Churches come together for Jacksonville revival

Dennis Wilkins, interim pastor of Second Baptist Church in Jacksonville, said he has been praying for revival and spiritual awakening for 20 years. On May 17, churches across Jacksonville will take part in a simultaneous revival that Wilkins, Mayor Gary Fletcher and other leaders hope will change the city for the better.
Dennis Wilkins, interim pastor of Second Baptist Church in Jacksonville, said he has been praying for revival and spiritual awakening for 20 years. On May 17, churches across Jacksonville will take part in a simultaneous revival that Wilkins, Mayor Gary Fletcher and other leaders hope will change the city for the better.

JACKSONVILLE — Sometimes it can be difficult for people of different backgrounds to come together, especially when it comes to religious differences. Later this year, however, members of at least 17 churches in Jacksonville will look past denominational, racial and even language lines and barriers for the benefit of their city.

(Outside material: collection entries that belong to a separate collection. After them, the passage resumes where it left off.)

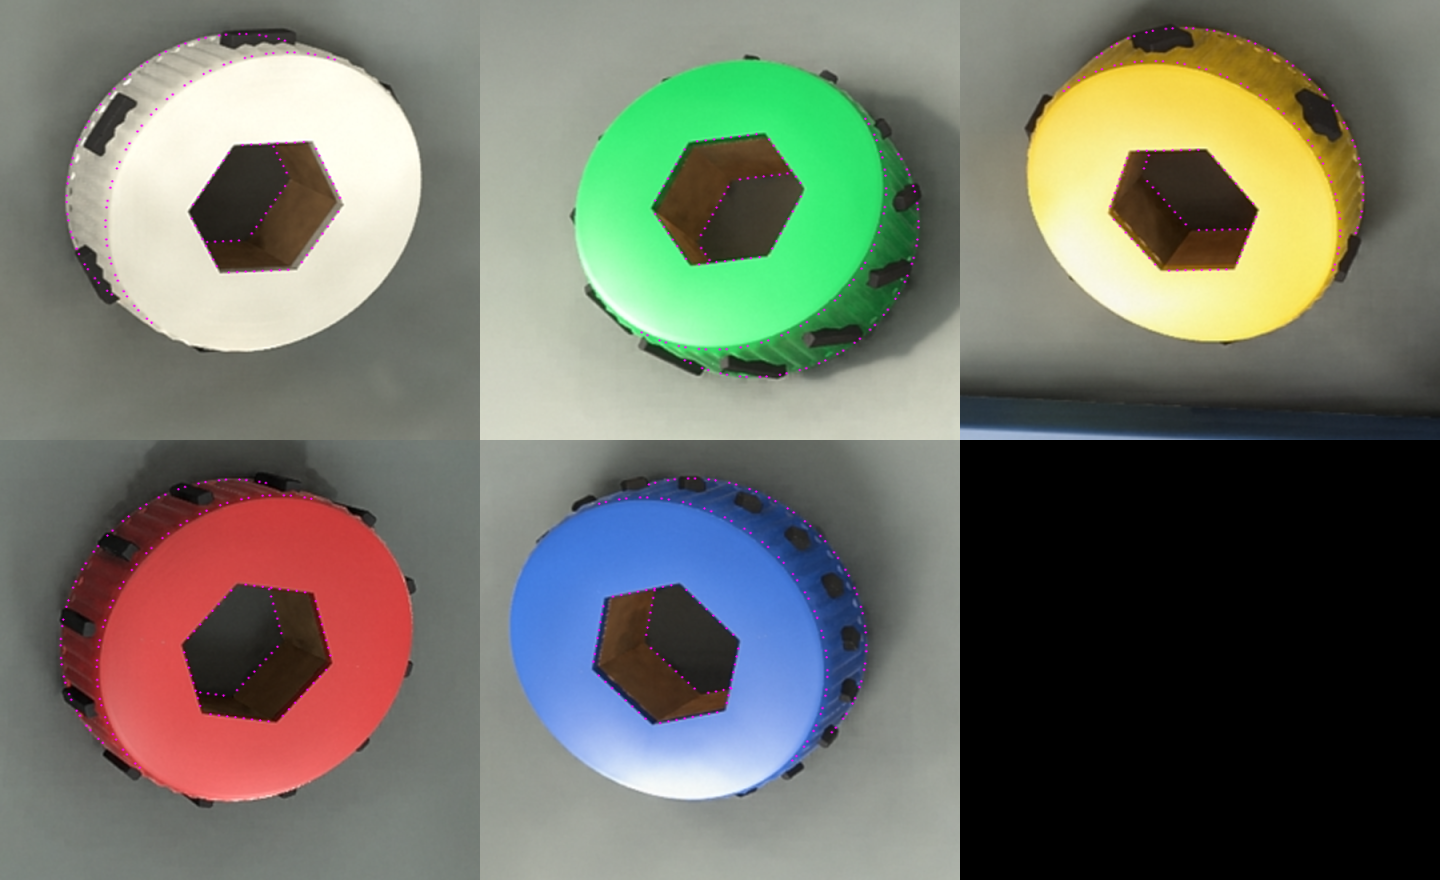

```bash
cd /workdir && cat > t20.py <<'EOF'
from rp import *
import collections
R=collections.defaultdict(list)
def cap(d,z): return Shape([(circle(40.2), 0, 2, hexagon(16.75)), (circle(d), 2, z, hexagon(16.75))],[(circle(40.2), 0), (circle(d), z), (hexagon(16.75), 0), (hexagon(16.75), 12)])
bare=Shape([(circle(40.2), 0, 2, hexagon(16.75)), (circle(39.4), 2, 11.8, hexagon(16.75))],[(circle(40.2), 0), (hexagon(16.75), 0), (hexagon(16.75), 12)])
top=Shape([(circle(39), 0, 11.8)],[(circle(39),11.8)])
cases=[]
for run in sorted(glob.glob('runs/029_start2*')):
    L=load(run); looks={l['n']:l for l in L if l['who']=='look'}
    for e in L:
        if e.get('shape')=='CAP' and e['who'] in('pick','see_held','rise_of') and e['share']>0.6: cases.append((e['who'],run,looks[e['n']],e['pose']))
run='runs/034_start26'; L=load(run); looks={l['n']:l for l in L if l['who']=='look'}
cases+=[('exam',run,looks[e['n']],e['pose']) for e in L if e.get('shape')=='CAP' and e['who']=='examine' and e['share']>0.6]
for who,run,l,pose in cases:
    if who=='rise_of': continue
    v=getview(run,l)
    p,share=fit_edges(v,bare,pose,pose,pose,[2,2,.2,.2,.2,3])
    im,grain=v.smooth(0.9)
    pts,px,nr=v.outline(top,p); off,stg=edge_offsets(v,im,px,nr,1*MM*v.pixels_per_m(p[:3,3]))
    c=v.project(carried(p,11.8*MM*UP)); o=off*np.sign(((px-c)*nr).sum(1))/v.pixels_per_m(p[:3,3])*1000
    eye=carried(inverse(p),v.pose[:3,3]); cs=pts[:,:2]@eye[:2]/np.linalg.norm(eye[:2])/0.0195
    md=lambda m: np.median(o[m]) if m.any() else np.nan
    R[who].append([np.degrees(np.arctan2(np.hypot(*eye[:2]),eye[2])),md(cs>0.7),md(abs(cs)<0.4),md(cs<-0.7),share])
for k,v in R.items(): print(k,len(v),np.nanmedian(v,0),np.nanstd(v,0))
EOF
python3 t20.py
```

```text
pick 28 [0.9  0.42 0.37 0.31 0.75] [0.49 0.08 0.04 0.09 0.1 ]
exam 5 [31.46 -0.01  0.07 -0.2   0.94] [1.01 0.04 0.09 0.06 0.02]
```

On May 17, churches across the city will participate in a simultaneous revival with the hope that their congregations’ prayers will make a positive impact on Jacksonville. This revival is unlike anything that has happened in the city in recent years and something spirtual and city leaders alike believe can make a difference.

Mayor Gary Fletcher said there is a stack of paper in his office that documents the 911 calls from across Jacksonville. He goes through and color codes the calls so he can see what issues need to be addressed, and he said most of the problems in Jacksonville stem from domestic issues.

“To truly know my city is to know what’s going on. I want to know the places where we have repetitive problems,” he said. “Our problems are more domestic-type stuff — domestic violence, runaways. They’re family-oriented issues. Our answer is not to hire more police.”

The answer Fletcher and several pastors in the city have found lies in the spiritual health of the city, he said.

Several years ago, Fletcher was talking with the then superintendent of the Pulaski County Special School District about the prospects of Jacksonville getting its own school district when he was told that the community needed to be more engaged in schools if it was ever going to have its own school district.

“He said it might be years before we got our own school district, but those students needed the support of the community now,” Fletcher said. “At the same time, I had churches calling me asking how they could make an impact outside their four walls.”

Fletcher did not take long to notice that he had one problem and one solution, so he reached out to Jacksonville’s church leaders to bring them together for the betterment of the city. Two and a half years ago, Fletcher started a weekly meeting with local pastors, and in those Thursday-morning meetings, the pastors have seen how their smaller denominational differences have divided the churches. Now they pray together regularly for the city.

“The people are looking for communities that are clean, quiet and safe,” he said. “The issues we have are social issues, and the social issues are spiritual issues.”

Meanwhile, another party was thinking about revival.

Dennis Wilkins has been serving as the interim pastor of Second Baptist Church in Jacksonville, but his thoughts about community-wide or nationwide revival started long before he began his service at the church.

“Revival and spiritual awakening have been a part of my prayer life for more than 20 years,” he said. “I have prayed and asked God to not take me out of this world until I have had a chance to see it.”

Twenty years ago when Wilkins first started thinking about this idea, he was not even in Jacksonville. At the time he was serving in South Carolina, but through the years he has returned to his native Arkansas, and that idea has remained. When he started his interim position in Jacksonville, he talked with pastors and the mayor about an idea for an organized revival, and the idea continued to grow.

“I started talking to churches in and around Jacksonville, and then it started to snowball,” he said.

When Wilkins and Fletcher realized their goals were one and the same, a more defined idea for the city’s spiritual community started to form. Toward the end of 2014, Wilkins helped organize two meetings to see how the simultaneous revival could work. The first meeting had 20 people in attendance. That number grew by the time the second meeting was held, and several speakers were brought in to discuss the need and the purpose of revival and spiritual awakening.

“You have all of this crime, and then you start reading about how revival is working in communities. It often means that crime has stopped or has at least slowed down when there is concentrated revival,” he said.

Pastors have already committed to the project, and Wilkins said many have already started praying for the May simultaneous revival. Each church will have its own service on May 17, but the idea is that all will pray toward the same goal of having God be present in the city.

Currently, the churches committed to holding revival services on May 17 are Bayou Meto Baptist Church, Bethel Baptist Church, Christ Centered Fellowship, Gravel Ridge Baptist Church, Second Baptist Church of Jacksonville, Maddox Road Baptist Church, Military Road Baptist Church, Mount Pisgah Baptist Church, Victory Baptist Church, Zion Hill Baptist Church, First United Methodist Church, First Assembly of God, McArthur Church, Runyan Baptist Church, Fellowship Baptist Church, St. Mark Community Church, and Victory Praise and Worship Church.